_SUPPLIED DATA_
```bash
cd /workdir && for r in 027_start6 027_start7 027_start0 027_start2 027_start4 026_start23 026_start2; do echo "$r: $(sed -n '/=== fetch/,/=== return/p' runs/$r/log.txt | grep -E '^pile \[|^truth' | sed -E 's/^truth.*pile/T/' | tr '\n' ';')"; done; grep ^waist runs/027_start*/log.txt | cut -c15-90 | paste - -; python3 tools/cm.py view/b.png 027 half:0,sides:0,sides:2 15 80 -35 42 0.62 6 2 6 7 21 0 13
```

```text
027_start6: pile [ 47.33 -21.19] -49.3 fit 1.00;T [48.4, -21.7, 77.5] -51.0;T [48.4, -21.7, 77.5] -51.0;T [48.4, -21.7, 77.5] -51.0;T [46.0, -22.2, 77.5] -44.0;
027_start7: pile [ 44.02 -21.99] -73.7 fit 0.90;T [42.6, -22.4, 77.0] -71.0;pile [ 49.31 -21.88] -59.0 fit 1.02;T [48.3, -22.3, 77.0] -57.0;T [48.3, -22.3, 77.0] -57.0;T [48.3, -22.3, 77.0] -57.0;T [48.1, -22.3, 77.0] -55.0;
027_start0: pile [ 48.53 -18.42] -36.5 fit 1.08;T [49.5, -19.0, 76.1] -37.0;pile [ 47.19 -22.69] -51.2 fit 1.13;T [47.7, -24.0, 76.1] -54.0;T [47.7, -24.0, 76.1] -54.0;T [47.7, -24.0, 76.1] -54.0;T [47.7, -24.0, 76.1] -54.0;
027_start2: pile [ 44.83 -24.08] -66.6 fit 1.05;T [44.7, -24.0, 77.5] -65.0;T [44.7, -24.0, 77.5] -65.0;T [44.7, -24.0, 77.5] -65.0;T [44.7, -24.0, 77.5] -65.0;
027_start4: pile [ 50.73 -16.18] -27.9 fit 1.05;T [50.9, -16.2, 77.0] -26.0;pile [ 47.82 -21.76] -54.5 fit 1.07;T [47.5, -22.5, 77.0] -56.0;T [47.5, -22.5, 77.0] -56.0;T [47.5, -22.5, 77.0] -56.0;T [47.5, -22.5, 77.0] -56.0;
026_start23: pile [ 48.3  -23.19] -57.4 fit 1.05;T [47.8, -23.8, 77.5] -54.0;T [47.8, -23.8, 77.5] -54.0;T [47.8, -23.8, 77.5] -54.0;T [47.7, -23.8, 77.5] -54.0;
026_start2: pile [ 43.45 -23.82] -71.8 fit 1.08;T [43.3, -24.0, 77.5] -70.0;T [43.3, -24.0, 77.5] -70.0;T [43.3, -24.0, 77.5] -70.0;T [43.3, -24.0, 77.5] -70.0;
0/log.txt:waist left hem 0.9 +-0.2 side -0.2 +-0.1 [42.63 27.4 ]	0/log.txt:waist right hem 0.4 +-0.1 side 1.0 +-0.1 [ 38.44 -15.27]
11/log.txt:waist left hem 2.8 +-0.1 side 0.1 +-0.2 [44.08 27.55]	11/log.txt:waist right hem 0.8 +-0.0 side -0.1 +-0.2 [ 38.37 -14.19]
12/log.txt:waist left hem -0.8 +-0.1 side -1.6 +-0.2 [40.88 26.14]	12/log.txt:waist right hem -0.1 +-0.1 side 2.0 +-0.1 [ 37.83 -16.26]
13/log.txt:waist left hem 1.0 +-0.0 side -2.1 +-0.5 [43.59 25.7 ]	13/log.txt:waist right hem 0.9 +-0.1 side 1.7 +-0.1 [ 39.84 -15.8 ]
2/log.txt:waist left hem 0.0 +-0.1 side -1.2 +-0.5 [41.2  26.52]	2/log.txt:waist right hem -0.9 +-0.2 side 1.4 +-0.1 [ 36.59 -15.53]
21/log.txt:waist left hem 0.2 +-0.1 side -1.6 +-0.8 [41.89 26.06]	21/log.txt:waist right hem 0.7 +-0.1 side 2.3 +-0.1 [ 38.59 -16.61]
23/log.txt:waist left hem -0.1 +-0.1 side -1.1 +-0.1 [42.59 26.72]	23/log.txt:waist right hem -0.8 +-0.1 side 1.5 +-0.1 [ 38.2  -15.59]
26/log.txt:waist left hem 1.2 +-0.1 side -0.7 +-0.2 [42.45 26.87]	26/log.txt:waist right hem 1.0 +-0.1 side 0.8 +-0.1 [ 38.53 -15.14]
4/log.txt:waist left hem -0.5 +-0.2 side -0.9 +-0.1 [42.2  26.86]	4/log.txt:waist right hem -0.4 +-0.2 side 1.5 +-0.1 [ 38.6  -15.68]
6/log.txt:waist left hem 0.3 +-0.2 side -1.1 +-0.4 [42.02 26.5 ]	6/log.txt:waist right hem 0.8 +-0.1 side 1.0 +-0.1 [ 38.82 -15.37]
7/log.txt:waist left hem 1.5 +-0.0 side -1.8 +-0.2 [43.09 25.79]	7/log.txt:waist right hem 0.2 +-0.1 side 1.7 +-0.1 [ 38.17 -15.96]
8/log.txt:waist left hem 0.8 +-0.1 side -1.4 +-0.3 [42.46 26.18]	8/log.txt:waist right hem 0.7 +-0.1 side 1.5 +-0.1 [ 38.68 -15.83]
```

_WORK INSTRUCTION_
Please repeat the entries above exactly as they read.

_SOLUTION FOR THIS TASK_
```bash
cd /workdir && for r in 027_start6 027_start7 027_start0 027_start2 027_start4 026_start23 026_start2; do echo "$r: $(sed -n '/=== fetch/,/=== return/p' runs/$r/log.txt | grep -E '^pile \[|^truth' | sed -E 's/^truth.*pile/T/' | tr '\n' ';')"; done; grep ^waist runs/027_start*/log.txt | cut -c15-90 | paste - -; python3 tools/cm.py view/b.png 027 half:0,sides:0,sides:2 15 80 -35 42 0.62 6 2 6 7 21 0 13
```

```text
027_start6: pile [ 47.33 -21.19] -49.3 fit 1.00;T [48.4, -21.7, 77.5] -51.0;T [48.4, -21.7, 77.5] -51.0;T [48.4, -21.7, 77.5] -51.0;T [46.0, -22.2, 77.5] -44.0;
027_start7: pile [ 44.02 -21.99] -73.7 fit 0.90;T [42.6, -22.4, 77.0] -71.0;pile [ 49.31 -21.88] -59.0 fit 1.02;T [48.3, -22.3, 77.0] -57.0;T [48.3, -22.3, 77.0] -57.0;T [48.3, -22.3, 77.0] -57.0;T [48.1, -22.3, 77.0] -55.0;
027_start0: pile [ 48.53 -18.42] -36.5 fit 1.08;T [49.5, -19.0, 76.1] -37.0;pile [ 47.19 -22.69] -51.2 fit 1.13;T [47.7, -24.0, 76.1] -54.0;T [47.7, -24.0, 76.1] -54.0;T [47.7, -24.0, 76.1] -54.0;T [47.7, -24.0, 76.1] -54.0;
027_start2: pile [ 44.83 -24.08] -66.6 fit 1.05;T [44.7, -24.0, 77.5] -65.0;T [44.7, -24.0, 77.5] -65.0;T [44.7, -24.0, 77.5] -65.0;T [44.7, -24.0, 77.5] -65.0;
027_start4: pile [ 50.73 -16.18] -27.9 fit 1.05;T [50.9, -16.2, 77.0] -26.0;pile [ 47.82 -21.76] -54.5 fit 1.07;T [47.5, -22.5, 77.0] -56.0;T [47.5, -22.5, 77.0] -56.0;T [47.5, -22.5, 77.0] -56.0;T [47.5, -22.5, 77.0] -56.0;
026_start23: pile [ 48.3  -23.19] -57.4 fit 1.05;T [47.8, -23.8, 77.5] -54.0;T [47.8, -23.8, 77.5] -54.0;T [47.8, -23.8, 77.5] -54.0;T [47.7, -23.8, 77.5] -54.0;
026_start2: pile [ 43.45 -23.82] -71.8 fit 1.08;T [43.3, -24.0, 77.5] -70.0;T [43.3, -24.0, 77.5] -70.0;T [43.3, -24.0, 77.5] -70.0;T [43.3, -24.0, 77.5] -70.0;
0/log.txt:waist left hem 0.9 +-0.2 side -0.2 +-0.1 [42.63 27.4 ]	0/log.txt:waist right hem 0.4 +-0.1 side 1.0 +-0.1 [ 38.44 -15.27]
11/log.txt:waist left hem 2.8 +-0.1 side 0.1 +-0.2 [44.08 27.55]	11/log.txt:waist right hem 0.8 +-0.0 side -0.1 +-0.2 [ 38.37 -14.19]
12/log.txt:waist left hem -0.8 +-0.1 side -1.6 +-0.2 [40.88 26.14]	12/log.txt:waist right hem -0.1 +-0.1 side 2.0 +-0.1 [ 37.83 -16.26]
13/log.txt:waist left hem 1.0 +-0.0 side -2.1 +-0.5 [43.59 25.7 ]	13/log.txt:waist right hem 0.9 +-0.1 side 1.7 +-0.1 [ 39.84 -15.8 ]
2/log.txt:waist left hem 0.0 +-0.1 side -1.2 +-0.5 [41.2  26.52]	2/log.txt:waist right hem -0.9 +-0.2 side 1.4 +-0.1 [ 36.59 -15.53]
21/log.txt:waist left hem 0.2 +-0.1 side -1.6 +-0.8 [41.89 26.06]	21/log.txt:waist right hem 0.7 +-0.1 side 2.3 +-0.1 [ 38.59 -16.61]
23/log.txt:waist left hem -0.1 +-0.1 side -1.1 +-0.1 [42.59 26.72]	23/log.txt:waist right hem -0.8 +-0.1 side 1.5 +-0.1 [ 38.2  -15.59]
26/log.txt:waist left hem 1.2 +-0.1 side -0.7 +-0.2 [42.45 26.87]	26/log.txt:waist right hem 1.0 +-0.1 side 0.8 +-0.1 [ 38.53 -15.14]
4/log.txt:waist left hem -0.5 +-0.2 side -0.9 +-0.1 [42.2  26.86]	4/log.txt:waist right hem -0.4 +-0.2 side 1.5 +-0.1 [ 38.6  -15.68]
6/log.txt:waist left hem 0.3 +-0.2 side -1.1 +-0.4 [42.02 26.5 ]	6/log.txt:waist right hem 0.8 +-0.1 side 1.0 +-0.1 [ 38.82 -15.37]
7/log.txt:waist left hem 1.5 +-0.0 side -1.8 +-0.2 [43.09 25.79]	7/log.txt:waist right hem 0.2 +-0.1 side 1.7 +-0.1 [ 38.17 -15.96]
8/log.txt:waist left hem 0.8 +-0.1 side -1.4 +-0.3 [42.46 26.18]	8/log.txt:waist right hem 0.7 +-0.1 side 1.5 +-0.1 [ 38.68 -15.83]
```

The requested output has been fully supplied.